LowerMyBills.com, a Web portal that lets consumers conduct side-by-side comparisons of products and services from multiple vendors in the telecommunications, financial services and energy industries, plans to start a multimillion-dollar online ad campaign this month to help it capture some of the financial services business that used to go to online credit card issuer NextCard.

NextCard, which was shut down and is being sold by federal regulators, was one of the Internet's largest advertisers, making extensive use of pop-up and pop-under ads.

LowerMyBills.com aims to grab much of NextCard's market with similar tactics, CEO Matthew Coffin said. The company is employing pop-under ads, e-mail, text links and even banners in its new campaign, which is scheduled to run throughout the year. Its inhouse list numbers about 400,000 names, he said.

“We're filling the gap left by NextCard,” Coffin said. “Their lack of continuation of their business has left a pretty big gap in the financial services market.”

LowerMyBills plans to spend about $500,000 a month on advertising and promotion throughout the year, he said. The company is testing its creative and plans to roll out its campaign within a few weeks.

Coffin said the majority of the advertising will consist of e-mail and pop-under ads. LowerMyBills plans to evaluate the campaign monthly and change it based on results.

“Our discipline is in testing,” he said. “Banners are not a significant source of results. Our two big ad units are pop-unders and e-mail.”

LowerMyBills focuses on a few industries and provides comparison services for long-distance phone service, credit cards, insurance, loans, Internet service, utilities, wireless service and debt relief services. Users provide information on the site about the services they are interested in, and LowerMyBills provides deals from among its 13 affiliate companies. Affiliate partners include AT&T, America Online and InsWeb.com.

“In these difficult economic times, we'd like to be known as a metrics-driven, transaction-focused business that is fueling the online advertising economy through strategic relationships with publishers,” Coffin said.

The company plans to increase its advertising presence on major Web portals, he said, something it has avoided doing in the past. Coffin would not identify which portals. The only sites the company does not advertise on are music and entertainment Web sites. Its services are aimed at users 25 and older, he said, and that demographic does not frequent music sites.

Coffin also said that he is not bothered by the negative perception pop-up and pop-under ads have in the Internet community. Those types of ads have proven successful for LowerMyBills in the past, he said.
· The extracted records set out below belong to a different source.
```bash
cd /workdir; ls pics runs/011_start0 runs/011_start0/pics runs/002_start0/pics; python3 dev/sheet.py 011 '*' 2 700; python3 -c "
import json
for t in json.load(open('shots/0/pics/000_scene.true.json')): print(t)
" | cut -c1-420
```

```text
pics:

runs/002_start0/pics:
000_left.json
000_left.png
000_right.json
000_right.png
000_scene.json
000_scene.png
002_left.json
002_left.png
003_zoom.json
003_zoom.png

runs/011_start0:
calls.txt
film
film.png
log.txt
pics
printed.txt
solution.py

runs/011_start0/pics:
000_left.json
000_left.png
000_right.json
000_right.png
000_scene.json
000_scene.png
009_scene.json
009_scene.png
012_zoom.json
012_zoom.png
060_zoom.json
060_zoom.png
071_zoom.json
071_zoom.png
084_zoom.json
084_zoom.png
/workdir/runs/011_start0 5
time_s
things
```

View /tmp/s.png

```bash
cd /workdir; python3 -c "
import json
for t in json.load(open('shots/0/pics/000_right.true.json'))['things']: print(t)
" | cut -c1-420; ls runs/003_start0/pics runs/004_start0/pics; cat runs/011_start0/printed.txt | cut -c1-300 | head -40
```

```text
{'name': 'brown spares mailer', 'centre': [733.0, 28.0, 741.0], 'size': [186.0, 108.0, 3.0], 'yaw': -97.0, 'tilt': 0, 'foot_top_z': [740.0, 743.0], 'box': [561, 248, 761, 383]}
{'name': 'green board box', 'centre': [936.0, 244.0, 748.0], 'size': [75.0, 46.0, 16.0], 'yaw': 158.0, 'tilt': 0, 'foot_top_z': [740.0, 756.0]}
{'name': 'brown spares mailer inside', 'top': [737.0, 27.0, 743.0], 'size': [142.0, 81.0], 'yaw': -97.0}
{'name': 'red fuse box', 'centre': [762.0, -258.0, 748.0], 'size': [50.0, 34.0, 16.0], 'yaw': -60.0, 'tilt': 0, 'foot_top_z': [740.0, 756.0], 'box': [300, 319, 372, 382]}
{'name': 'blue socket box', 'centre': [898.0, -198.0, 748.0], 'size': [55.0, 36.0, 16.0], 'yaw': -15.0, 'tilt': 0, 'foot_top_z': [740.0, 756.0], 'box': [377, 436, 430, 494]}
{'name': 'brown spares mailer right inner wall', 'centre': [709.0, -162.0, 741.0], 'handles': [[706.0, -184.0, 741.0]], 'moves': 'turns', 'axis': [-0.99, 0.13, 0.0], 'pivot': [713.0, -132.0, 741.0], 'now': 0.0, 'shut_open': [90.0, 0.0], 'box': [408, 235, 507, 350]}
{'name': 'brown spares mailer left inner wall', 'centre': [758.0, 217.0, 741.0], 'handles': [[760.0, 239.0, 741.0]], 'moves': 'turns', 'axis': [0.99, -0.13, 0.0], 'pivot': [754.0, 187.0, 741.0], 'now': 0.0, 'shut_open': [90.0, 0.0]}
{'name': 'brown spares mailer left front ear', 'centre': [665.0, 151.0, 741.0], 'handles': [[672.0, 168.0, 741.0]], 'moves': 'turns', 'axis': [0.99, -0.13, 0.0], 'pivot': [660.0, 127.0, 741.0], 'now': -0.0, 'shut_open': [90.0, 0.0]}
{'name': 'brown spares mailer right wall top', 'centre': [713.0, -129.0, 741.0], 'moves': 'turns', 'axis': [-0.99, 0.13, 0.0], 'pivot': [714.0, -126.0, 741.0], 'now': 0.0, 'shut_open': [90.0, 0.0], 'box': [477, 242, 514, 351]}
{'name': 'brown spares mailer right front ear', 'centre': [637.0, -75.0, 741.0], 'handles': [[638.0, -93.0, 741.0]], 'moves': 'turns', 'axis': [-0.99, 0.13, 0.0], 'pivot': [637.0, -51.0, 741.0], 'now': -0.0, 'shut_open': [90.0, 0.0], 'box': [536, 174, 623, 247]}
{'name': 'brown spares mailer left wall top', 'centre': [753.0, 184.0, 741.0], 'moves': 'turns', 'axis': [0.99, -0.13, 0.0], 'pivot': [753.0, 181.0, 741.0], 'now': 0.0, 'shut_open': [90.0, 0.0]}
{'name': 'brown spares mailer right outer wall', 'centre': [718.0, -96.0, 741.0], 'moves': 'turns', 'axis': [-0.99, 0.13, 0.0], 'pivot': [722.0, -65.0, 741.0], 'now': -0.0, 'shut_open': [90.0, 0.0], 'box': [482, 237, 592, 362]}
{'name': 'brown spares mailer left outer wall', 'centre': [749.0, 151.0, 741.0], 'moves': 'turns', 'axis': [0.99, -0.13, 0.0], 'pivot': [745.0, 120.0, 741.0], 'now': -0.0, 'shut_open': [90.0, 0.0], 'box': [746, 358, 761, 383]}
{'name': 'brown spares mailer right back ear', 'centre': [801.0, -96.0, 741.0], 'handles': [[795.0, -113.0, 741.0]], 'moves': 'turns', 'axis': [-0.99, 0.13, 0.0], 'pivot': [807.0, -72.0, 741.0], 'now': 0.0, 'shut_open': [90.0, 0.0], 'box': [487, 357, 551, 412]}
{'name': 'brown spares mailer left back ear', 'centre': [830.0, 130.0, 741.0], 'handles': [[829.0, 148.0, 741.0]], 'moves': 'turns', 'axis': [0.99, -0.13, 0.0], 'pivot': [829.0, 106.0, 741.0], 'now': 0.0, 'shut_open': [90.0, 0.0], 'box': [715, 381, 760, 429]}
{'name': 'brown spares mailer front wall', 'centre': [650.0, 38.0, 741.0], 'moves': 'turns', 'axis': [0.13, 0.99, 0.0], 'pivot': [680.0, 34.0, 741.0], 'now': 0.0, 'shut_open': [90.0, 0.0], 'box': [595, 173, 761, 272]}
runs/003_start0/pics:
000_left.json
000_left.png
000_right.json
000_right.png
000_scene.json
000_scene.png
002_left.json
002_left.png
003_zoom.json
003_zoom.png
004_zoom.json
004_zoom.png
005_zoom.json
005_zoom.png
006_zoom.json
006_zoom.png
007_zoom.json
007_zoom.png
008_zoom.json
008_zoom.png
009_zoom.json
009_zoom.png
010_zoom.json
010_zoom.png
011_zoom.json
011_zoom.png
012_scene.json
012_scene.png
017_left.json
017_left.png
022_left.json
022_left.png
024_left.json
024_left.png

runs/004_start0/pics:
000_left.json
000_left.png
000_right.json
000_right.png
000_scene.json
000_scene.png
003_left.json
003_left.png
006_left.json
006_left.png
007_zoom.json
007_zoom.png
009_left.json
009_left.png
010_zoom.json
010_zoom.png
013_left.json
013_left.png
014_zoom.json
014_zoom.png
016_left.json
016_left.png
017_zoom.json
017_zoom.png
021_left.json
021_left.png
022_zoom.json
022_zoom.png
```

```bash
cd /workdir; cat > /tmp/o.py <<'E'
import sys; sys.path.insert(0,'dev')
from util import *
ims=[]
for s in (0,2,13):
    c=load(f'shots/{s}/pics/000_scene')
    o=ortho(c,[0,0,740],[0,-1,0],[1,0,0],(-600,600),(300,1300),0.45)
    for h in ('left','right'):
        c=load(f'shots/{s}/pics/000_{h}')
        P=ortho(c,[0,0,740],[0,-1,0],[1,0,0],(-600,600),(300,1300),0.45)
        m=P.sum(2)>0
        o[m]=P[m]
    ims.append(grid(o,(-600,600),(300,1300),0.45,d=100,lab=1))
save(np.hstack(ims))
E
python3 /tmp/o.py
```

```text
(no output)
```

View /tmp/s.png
“We diligently track complaints and source them back to the publisher,” he said. “If the problem gets out of line, we'll respond.”

If consumers e-mail the company to complain about pop-ups, he said, LowerMyBills will reply to each one. Generally, he said, complaints fall into two categories: user ignorance or a lack of frequency caps. Most complaints come from new Internet users who see additional browser windows open on their desktop and think they are pop-ups. Also, some unscrupulous advertisers will not cap the frequency of their ads, so users will see the same one multiple times.

“There's usually a problem with frequency caps or some sort of ad that they think is a pop-under, but it really isn't,” he said. “We benchmark complaints to a particular publisher.”